Le quotidien El Khabar a indiqué, dans son édition d’hier, que «l’armée algérienne est en état d’alerte maximale à Tamanrasset avec un renforcement des troupes dans la perspective d’opérations ciblées contre les groupes d’AQMI et du Mujao». En somme, à trois semaines de l’expiration du délai accordé par le Conseil de sécurité aux pays de la Cédéao et de l’Union africaine pour élaborer «un plan de guerre» devant servir de base à une seconde résolution de la même instance qui donnerait le feu vert pour l’intervention militaire, les pays de la région, dont l’Algérie, et les puissances occidentales semblent aligner leurs «chars» sur la même ligne d’attaque. Américains et Français se sont concertés à Paris, en présence des représentants de certains pays africains, avant le déplacement de Mme Clinton à Alger. «Des hauts responsables militaires et des diplomates américains, dont Johnnie Carson, le sous-secrétaire d’Etat américain pour l’Afrique, se sont entretenus avec leurs homologues français sur la collecte des renseignements ainsi que sur la coordination de l’intervention au Mali», a rapporté le Washington Post dans son édition de mardi dernier.

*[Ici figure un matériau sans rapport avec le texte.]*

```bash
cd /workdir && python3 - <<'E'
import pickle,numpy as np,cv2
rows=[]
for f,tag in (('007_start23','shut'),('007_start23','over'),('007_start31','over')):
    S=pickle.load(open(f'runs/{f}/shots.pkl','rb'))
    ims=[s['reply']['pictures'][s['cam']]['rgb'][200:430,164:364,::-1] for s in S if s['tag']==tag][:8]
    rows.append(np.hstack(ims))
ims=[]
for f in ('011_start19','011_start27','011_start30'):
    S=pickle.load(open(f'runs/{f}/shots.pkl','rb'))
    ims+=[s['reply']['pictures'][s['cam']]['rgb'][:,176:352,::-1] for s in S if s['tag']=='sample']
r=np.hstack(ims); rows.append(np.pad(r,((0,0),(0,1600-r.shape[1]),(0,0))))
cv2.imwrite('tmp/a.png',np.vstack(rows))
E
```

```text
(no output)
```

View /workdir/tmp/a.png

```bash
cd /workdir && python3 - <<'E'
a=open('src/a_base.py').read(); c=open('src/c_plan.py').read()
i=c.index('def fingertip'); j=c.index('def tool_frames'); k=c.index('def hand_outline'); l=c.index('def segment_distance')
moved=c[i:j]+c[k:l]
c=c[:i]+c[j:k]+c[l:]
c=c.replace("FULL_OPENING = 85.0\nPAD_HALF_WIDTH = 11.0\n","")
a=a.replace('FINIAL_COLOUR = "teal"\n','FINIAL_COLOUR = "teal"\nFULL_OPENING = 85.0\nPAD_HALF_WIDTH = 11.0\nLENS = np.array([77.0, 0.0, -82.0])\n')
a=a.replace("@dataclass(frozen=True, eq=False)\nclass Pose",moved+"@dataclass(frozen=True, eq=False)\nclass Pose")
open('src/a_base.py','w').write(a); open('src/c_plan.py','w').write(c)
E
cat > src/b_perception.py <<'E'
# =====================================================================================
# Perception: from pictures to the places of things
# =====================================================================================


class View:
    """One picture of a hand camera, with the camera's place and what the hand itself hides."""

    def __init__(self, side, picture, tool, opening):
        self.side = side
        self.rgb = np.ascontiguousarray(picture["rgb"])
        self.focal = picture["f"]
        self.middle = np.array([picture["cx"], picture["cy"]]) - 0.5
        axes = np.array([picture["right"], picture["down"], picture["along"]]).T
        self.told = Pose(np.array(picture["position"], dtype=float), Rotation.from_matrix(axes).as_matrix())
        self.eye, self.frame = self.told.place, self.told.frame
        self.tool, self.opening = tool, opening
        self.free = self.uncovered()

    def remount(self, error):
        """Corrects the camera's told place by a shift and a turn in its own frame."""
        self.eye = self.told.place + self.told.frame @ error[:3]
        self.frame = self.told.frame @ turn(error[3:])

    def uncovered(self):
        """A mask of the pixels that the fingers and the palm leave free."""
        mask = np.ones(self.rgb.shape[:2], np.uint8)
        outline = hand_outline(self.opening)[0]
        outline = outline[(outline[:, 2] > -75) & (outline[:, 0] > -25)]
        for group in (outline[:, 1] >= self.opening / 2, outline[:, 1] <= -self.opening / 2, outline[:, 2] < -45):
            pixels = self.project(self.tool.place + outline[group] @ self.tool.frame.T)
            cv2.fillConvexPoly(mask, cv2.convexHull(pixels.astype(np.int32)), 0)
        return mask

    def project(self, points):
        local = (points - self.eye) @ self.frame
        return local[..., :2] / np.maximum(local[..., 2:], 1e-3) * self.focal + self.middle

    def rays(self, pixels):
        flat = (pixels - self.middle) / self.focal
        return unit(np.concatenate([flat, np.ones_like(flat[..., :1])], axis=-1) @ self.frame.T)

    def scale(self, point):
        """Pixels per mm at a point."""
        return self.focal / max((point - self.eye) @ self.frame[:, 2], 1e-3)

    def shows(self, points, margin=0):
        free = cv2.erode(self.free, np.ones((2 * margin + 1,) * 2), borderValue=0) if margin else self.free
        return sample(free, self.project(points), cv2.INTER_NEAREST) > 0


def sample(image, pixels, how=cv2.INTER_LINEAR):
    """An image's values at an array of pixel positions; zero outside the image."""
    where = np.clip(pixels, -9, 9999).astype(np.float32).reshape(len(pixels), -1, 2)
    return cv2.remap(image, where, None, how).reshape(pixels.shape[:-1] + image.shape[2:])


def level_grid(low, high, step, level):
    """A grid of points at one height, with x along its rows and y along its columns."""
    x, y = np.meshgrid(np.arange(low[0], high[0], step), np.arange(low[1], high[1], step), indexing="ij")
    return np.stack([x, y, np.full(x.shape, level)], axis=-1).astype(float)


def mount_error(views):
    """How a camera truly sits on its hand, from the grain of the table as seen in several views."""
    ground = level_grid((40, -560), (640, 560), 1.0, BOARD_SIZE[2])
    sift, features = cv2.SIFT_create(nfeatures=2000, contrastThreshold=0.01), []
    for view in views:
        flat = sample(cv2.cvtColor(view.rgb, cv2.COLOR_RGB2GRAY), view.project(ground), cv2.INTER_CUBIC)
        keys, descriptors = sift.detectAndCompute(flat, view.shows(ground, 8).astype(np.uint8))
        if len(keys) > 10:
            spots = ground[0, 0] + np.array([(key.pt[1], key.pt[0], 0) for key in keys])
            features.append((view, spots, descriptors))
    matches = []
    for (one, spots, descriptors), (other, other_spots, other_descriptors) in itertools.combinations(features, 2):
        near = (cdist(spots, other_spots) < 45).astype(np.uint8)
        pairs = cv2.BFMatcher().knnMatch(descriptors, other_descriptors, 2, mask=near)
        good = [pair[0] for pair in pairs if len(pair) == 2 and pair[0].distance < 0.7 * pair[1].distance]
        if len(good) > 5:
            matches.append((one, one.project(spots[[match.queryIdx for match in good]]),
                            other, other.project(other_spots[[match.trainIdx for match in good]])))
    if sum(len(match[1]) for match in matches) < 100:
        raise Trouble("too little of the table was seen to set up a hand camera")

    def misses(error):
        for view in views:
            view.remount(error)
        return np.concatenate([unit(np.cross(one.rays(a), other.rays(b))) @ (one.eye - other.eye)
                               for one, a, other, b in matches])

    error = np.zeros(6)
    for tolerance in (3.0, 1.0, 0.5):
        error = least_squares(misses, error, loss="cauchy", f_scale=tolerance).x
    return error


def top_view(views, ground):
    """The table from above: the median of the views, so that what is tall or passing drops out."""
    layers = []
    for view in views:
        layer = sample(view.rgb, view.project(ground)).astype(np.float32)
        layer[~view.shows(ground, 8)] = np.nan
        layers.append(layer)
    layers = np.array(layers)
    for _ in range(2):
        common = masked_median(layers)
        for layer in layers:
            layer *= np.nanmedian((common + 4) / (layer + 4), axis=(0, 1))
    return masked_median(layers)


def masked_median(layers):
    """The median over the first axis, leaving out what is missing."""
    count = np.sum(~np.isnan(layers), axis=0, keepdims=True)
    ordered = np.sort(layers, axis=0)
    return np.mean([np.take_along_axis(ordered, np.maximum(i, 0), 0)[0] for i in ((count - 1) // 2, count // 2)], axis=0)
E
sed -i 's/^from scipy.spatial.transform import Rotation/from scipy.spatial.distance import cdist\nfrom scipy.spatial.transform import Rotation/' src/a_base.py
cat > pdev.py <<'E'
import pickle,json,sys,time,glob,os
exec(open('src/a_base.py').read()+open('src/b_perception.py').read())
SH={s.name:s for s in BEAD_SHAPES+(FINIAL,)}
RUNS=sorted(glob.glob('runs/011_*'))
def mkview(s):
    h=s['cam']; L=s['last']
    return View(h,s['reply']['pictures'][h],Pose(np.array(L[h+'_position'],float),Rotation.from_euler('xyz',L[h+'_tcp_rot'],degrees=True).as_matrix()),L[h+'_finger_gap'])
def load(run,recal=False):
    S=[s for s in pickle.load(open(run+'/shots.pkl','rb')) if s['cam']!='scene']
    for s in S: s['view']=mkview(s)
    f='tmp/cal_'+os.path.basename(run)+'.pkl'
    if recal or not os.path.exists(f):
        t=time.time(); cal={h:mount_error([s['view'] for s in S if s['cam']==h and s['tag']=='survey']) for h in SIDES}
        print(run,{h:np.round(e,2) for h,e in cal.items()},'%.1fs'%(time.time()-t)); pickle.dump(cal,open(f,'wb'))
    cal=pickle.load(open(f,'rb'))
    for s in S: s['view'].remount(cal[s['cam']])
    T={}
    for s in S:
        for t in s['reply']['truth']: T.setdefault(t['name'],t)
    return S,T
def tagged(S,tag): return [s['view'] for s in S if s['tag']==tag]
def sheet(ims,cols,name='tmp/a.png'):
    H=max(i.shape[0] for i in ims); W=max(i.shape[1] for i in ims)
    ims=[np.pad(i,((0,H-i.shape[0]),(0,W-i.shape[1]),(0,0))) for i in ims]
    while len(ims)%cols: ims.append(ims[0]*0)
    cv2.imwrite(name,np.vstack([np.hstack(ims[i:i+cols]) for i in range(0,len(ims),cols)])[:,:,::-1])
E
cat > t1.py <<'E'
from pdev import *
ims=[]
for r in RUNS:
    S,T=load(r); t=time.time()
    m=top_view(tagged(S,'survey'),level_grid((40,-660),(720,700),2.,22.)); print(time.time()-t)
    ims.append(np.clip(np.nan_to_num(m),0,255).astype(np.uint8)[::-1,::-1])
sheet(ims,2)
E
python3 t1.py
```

Cependant, pour l’Algérie, il reste un point de divergence, notamment avec la France : la nature du groupe Ançar Eddine qui règne au Nord-Mali. Si Paris considère qu’«il ne faut pas se faire d’illusion sur la nature terroriste de ce groupe et de ce fait il devrait être une cible des opérations des forces internationales», Alger pense jusqu’à présent le contraire. Les diplomates algériens estiment qu’il y a des possibilités de négocier avec ce groupe, dans une démarche de dialogue politique qui va de pair avec l’action armée. C’est justement ce que confirme un porte-parole de ce groupe, Sanda Ould Boumama, dans une interview accordée au journal électronique TSA.
Il a affirmé que les contacts entre son groupe et les autorités algériennes n’ont jamais été rompus : «Les contacts avec les autorités algériennes n’ont pas été interrompus, ne serait-ce que pendant 24 heures. Nos délégations se sont souvent rendues à Alger. L’Algérie a déclaré à plusieurs reprises qu’une solution politique existe.» Mais s’il croit renforcer la position algérienne, c’est bien le contraire. Il met Alger dans une position inconfortable en déclarant : «Nous sommes un mouvement islamiste qui a décidé de porter les armes pour faire appliquer la charia dans le nord du Mali.» Voilà qui, par contre, conforte la position de Paris.